Causes of zombification

Is KD the next ‘zombie’ drug?

By Chris Post

Every year or so, it seems, a new drug arrives that supposedly turns its users into zombies. Bath salts and krokodil have come and gone, replaced by the latest new street drug known as Katie, or simply KD.

According to reports coming out of Indiana, first responders in Indianapolis are seeing an increase in calls to help those who have taken KD. The drug is made by taking synthetic marijuana called potpourri and dousing it with bug spray. Once the drug has been soaked and dried it is smoked.

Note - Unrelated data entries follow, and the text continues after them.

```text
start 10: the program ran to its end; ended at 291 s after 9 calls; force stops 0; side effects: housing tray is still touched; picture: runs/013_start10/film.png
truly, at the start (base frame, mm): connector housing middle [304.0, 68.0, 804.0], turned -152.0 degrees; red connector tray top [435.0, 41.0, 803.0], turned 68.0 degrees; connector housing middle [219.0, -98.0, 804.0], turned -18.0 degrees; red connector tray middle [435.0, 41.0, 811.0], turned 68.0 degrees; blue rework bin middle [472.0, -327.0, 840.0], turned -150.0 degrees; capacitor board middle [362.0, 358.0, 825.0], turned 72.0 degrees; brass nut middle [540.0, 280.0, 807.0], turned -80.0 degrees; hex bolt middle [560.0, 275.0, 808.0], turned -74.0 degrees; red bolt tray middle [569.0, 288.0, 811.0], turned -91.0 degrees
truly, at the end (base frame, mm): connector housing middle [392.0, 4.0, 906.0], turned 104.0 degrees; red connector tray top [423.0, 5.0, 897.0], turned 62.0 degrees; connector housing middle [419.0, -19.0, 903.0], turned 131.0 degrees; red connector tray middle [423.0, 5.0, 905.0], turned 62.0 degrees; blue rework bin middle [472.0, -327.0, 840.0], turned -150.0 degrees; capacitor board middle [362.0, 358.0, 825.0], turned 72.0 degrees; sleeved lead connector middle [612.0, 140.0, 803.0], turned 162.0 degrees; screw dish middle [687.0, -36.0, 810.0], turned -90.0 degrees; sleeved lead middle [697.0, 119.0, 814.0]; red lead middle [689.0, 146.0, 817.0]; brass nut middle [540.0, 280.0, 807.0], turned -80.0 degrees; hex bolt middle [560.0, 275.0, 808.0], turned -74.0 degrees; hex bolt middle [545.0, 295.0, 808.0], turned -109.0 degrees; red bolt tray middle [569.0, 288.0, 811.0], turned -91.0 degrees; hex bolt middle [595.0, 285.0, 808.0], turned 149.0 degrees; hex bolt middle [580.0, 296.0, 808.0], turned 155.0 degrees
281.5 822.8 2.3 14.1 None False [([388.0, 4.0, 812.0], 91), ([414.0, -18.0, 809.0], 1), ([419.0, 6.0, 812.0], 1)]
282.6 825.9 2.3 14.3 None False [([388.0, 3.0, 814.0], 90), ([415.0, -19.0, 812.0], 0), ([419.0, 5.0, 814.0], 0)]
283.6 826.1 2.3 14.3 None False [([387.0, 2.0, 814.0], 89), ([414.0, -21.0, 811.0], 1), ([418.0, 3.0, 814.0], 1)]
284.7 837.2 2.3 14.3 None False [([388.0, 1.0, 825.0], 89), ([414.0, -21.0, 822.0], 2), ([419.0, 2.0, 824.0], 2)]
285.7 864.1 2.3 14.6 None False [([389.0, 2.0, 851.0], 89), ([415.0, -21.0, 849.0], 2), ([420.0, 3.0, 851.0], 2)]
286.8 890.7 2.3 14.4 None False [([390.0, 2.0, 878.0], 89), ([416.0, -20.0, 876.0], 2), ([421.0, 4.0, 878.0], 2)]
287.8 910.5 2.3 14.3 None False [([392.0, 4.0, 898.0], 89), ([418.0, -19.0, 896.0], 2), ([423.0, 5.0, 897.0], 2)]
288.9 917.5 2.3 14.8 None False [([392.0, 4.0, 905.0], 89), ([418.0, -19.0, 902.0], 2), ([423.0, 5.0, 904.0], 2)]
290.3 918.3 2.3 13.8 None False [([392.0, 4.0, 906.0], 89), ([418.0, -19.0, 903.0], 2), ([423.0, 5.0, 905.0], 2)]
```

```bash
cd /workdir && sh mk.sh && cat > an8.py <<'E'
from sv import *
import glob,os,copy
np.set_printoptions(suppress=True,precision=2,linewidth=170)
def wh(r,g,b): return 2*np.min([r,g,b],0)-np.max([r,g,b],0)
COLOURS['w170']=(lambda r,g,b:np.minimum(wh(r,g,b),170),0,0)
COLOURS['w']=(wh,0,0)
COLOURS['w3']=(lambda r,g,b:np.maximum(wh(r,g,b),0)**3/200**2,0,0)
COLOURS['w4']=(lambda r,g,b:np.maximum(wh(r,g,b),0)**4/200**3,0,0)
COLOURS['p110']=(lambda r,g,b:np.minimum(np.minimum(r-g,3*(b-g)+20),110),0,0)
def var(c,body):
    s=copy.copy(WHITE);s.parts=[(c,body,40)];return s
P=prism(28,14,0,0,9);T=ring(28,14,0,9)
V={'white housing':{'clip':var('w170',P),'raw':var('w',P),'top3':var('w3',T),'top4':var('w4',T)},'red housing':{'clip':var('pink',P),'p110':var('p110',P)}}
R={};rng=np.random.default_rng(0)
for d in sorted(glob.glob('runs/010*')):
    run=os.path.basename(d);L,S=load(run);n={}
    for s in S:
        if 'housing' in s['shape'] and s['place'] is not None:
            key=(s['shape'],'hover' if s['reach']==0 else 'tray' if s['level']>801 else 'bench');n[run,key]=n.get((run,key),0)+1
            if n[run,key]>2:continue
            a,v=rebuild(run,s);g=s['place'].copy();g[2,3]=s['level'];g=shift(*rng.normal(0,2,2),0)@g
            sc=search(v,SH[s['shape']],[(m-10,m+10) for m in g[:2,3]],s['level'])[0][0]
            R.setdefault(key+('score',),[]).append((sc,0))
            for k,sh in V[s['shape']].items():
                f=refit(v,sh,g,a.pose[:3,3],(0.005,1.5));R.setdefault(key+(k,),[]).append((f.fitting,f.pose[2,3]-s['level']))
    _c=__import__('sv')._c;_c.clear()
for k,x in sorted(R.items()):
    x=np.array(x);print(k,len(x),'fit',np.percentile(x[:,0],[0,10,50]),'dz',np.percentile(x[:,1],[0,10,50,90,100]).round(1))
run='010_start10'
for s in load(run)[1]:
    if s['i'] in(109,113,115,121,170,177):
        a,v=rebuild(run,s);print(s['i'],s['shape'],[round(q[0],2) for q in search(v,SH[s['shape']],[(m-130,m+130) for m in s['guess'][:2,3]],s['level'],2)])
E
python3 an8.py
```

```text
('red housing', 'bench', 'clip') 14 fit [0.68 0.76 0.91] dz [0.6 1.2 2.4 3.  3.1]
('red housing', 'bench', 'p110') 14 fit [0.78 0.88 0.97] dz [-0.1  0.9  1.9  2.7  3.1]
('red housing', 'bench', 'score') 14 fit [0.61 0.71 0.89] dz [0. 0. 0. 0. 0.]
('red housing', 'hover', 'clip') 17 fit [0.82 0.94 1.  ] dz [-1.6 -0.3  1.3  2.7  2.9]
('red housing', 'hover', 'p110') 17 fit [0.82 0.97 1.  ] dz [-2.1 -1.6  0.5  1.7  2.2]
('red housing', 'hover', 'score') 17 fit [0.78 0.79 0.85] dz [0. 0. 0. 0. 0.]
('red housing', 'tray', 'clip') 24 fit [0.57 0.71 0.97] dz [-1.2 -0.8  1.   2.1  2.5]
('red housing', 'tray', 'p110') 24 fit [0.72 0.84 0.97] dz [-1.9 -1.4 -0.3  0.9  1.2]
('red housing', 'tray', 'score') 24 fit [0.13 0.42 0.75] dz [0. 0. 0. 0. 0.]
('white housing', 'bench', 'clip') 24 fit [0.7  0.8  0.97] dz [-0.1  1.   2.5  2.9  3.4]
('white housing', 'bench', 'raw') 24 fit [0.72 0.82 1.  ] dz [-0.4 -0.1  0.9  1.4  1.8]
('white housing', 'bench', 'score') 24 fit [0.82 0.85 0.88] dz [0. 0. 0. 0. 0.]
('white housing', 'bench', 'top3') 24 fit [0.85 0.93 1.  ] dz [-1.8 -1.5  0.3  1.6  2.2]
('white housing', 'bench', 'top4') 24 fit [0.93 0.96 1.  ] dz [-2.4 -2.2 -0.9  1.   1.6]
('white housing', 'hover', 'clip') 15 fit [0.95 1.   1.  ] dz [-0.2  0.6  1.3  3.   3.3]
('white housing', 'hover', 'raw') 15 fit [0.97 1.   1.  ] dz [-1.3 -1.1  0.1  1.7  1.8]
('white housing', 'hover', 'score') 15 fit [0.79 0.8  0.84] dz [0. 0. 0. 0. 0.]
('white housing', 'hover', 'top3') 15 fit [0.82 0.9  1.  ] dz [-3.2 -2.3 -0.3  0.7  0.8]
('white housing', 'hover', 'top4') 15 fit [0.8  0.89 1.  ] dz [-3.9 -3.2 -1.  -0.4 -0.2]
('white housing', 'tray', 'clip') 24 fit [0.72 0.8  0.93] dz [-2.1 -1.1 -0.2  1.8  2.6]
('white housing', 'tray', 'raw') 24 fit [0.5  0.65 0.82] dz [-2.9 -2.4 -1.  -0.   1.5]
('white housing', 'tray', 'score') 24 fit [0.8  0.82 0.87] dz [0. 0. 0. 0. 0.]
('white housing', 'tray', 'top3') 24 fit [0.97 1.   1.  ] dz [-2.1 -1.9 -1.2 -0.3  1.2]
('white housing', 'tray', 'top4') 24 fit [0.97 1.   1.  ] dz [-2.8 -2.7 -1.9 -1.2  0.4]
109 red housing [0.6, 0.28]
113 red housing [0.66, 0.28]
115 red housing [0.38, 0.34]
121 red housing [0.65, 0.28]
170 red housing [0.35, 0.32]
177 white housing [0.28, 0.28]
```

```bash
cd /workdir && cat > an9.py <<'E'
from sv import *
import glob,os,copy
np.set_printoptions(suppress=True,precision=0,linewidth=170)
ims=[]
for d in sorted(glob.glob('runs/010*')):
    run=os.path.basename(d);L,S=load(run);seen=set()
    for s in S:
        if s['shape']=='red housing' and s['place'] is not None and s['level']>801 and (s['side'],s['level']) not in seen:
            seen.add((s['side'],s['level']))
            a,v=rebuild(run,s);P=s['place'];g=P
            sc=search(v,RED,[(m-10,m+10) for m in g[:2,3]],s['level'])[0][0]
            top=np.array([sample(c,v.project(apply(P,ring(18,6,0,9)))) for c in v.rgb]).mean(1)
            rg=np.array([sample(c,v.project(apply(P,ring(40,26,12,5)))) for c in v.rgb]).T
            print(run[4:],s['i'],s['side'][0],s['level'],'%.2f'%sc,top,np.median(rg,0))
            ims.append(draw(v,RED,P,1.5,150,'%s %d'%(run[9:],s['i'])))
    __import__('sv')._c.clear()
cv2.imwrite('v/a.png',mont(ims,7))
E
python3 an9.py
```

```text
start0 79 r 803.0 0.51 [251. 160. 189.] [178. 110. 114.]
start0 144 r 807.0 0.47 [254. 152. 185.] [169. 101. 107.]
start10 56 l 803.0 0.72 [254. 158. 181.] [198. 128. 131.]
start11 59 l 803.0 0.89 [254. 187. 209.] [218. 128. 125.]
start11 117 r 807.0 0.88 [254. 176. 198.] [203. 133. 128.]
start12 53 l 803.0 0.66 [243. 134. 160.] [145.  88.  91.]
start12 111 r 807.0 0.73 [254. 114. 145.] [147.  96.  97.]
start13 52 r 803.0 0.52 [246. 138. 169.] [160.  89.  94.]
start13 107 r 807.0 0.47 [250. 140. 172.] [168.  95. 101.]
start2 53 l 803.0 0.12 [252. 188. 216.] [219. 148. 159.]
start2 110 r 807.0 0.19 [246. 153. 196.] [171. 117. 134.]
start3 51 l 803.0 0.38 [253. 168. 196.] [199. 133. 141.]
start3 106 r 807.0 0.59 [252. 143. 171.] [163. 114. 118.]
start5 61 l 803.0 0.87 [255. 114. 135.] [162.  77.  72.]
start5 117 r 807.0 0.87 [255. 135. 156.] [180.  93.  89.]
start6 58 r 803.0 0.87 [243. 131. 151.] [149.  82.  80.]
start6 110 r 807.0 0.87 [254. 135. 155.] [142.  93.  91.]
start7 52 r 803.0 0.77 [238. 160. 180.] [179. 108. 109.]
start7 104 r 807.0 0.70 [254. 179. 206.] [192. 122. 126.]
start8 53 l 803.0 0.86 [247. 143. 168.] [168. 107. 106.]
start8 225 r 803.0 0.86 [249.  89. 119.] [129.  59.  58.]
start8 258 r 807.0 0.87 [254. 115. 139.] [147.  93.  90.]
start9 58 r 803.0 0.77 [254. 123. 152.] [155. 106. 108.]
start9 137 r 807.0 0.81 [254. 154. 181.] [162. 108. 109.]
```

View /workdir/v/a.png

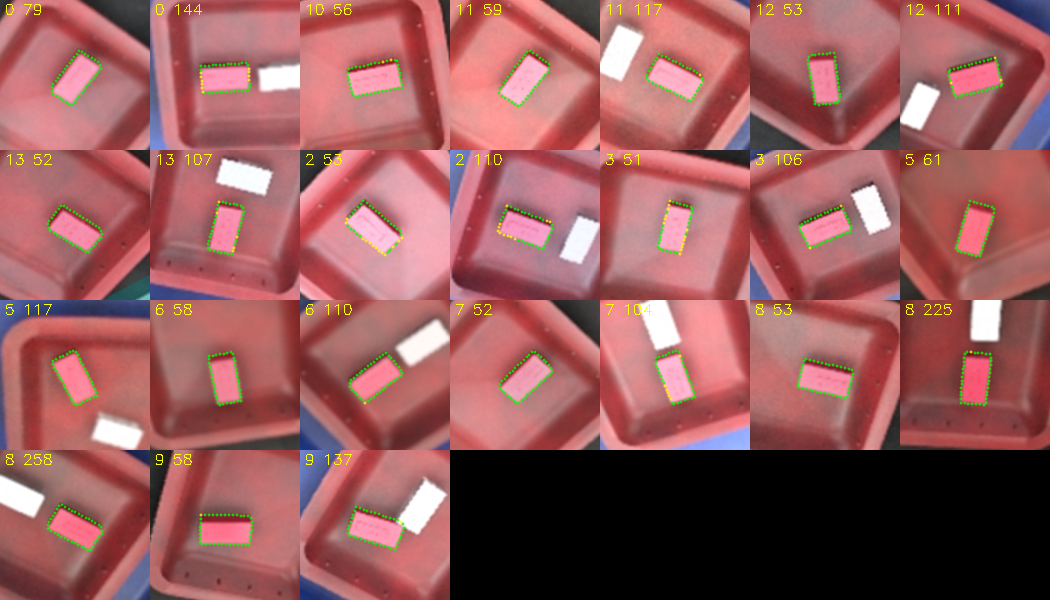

In an interview with the Indianapolis Star, firefighter Scott Lebherz explained that ingesting something designed to kill bugs can have a variety of effects on the human body.

“You look at what it does to a bug,” Lebherz said. “And then you got to think what it’s doing to your brain, and your body and everything else.”

According to reports, people on the drug experience a high lasting 20 to 45 minutes and exhibit behavior ranging from wide-eyed catatonia to a slow-motion, lumbering walk. Some have reportedly been seen eating grass and dirt. To date, there haven’t been any reports of KD users attacking people.

There are some, however, who dispute the allegation that the behavior of KD users is due to insecticide. Chief among the skeptics is SC Johnson, maker of the bug sprays RAID and OFF!. In response to the reports about KD, the company issued the following statement:

“Over the past 24 hours, we’ve seen an increasing number of media reports about drug users intentionally misusing pest products such as Raid® and OFF!®, made by SC Johnson, to achieve a catatonic state for up to 45 minutes. The reported effects are completely inaccurate.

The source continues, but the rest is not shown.